Why do we have a state?
Ask this of any relatively normal person and they’ll respond like a fish being asked why it needs water.
When I had hair that hid ideas stupider than your average Greens voter, I got my first taste of libertarianism. It happened when the only based political science tutor at my uni began the class by asking: “why do we pay for roads?”
Well, you just have to. Like, they’re roads. You can’t like, not pay for them. The crème de la crème of my generation’s intellectual cohort, right there.

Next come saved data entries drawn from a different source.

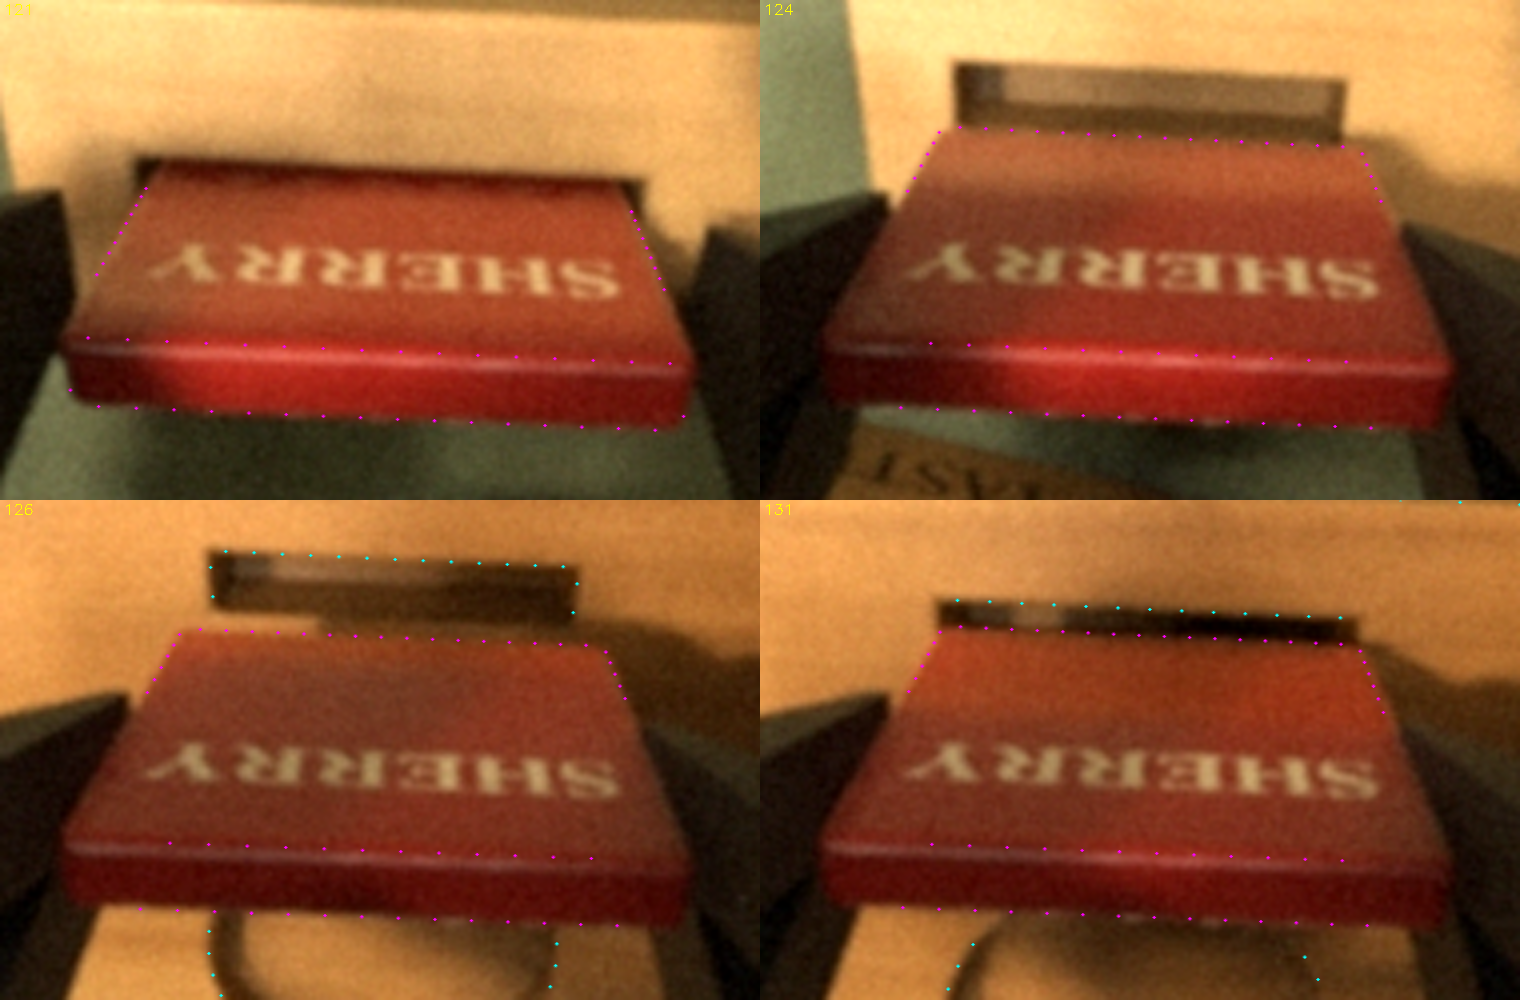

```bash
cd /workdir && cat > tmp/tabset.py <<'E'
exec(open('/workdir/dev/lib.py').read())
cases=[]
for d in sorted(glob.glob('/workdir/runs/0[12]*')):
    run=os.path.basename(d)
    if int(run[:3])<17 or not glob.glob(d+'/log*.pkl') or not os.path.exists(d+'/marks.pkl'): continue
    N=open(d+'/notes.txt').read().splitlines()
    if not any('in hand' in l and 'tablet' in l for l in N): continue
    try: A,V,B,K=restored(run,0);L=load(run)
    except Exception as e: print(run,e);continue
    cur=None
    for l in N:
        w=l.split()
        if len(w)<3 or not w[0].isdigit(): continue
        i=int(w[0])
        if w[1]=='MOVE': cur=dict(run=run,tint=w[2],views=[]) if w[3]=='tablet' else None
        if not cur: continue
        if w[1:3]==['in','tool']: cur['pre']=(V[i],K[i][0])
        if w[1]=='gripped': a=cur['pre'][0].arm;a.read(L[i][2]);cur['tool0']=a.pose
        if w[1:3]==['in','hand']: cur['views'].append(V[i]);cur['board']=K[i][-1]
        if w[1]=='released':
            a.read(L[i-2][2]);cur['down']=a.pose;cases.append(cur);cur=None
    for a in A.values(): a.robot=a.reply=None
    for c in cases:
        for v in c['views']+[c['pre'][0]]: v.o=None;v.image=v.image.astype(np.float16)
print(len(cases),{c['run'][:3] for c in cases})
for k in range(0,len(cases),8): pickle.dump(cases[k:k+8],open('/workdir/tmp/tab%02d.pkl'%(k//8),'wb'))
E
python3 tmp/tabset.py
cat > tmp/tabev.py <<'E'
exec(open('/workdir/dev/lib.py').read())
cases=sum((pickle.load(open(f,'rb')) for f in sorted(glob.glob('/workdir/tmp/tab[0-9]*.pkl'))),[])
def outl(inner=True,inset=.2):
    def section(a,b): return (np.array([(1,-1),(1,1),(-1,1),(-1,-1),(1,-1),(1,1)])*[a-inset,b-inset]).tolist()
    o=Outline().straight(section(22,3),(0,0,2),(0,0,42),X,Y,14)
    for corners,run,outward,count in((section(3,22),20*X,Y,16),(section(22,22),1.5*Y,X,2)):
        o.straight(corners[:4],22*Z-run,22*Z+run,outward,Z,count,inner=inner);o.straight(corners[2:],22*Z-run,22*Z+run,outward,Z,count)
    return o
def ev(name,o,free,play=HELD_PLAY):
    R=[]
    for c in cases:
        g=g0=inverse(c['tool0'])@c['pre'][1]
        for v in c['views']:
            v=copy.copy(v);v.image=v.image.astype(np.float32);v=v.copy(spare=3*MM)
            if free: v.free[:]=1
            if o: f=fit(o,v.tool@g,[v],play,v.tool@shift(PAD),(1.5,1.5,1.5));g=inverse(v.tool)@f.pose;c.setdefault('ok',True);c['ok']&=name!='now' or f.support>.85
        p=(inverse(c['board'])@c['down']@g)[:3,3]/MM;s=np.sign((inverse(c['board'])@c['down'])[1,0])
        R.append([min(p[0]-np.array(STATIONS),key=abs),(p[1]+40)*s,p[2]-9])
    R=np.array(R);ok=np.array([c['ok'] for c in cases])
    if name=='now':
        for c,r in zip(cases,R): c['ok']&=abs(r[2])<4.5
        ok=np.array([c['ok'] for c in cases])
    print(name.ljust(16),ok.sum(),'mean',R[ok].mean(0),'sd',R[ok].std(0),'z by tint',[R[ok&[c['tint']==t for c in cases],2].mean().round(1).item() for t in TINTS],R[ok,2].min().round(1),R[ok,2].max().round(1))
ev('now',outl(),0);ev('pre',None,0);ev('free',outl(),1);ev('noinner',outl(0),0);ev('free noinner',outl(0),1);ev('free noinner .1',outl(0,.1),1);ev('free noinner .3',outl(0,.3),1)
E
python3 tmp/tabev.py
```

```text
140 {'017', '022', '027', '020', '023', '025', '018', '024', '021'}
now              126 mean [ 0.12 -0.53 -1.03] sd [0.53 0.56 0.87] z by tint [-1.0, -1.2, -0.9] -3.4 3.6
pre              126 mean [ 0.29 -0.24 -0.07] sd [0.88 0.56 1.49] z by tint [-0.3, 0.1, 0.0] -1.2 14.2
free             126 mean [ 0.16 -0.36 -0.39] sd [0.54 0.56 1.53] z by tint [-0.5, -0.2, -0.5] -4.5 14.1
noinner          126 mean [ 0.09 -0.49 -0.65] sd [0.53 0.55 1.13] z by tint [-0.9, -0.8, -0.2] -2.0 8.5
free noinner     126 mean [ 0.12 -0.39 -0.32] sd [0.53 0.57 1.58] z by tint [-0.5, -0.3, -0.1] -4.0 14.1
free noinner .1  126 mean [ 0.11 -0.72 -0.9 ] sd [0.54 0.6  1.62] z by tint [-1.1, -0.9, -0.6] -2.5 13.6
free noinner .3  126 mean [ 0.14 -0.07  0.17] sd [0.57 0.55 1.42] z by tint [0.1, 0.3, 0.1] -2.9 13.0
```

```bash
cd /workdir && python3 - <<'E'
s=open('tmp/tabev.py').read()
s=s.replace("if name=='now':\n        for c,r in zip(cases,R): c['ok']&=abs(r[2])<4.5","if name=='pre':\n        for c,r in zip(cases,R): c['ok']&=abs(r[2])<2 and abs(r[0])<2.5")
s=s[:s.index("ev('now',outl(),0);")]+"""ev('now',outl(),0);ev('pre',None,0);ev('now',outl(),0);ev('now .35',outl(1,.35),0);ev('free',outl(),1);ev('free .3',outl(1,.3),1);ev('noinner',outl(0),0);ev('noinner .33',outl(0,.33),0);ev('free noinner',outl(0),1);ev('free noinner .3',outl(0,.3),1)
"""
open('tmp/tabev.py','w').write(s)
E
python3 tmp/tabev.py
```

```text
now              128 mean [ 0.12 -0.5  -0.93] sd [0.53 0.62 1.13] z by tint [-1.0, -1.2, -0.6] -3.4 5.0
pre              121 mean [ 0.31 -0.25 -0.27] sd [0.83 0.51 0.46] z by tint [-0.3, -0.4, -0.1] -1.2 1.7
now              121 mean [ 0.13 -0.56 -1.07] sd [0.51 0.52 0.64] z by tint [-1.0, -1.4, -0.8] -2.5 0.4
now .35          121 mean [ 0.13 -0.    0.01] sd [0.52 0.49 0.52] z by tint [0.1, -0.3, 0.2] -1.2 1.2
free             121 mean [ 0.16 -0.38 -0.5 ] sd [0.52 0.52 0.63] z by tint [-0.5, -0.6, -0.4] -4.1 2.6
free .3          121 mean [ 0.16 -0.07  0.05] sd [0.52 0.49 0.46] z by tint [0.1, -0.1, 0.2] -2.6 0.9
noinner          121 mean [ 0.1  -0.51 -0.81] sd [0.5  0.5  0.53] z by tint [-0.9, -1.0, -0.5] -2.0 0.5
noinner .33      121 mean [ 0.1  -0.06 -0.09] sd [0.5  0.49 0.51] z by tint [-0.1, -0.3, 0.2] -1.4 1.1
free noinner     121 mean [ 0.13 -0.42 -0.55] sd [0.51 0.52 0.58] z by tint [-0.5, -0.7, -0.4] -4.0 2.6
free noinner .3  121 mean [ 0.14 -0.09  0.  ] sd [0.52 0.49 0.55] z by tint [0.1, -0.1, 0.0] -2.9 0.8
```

Though some of those in attendance went on to become professional activists and/or inner-city baristas (perhaps both), I genuinely thought: why do we as the state pay for anything?
American political scientist and economist Mancur Olson explained in his paper Dictatorship, Democracy, and Development “Government for groups larger than tribes normally arises, not because of social contracts or voluntary transactions of any kind, but rather because of rational self-interest among those who can organise the greatest capacity for violence.” (italics mine.)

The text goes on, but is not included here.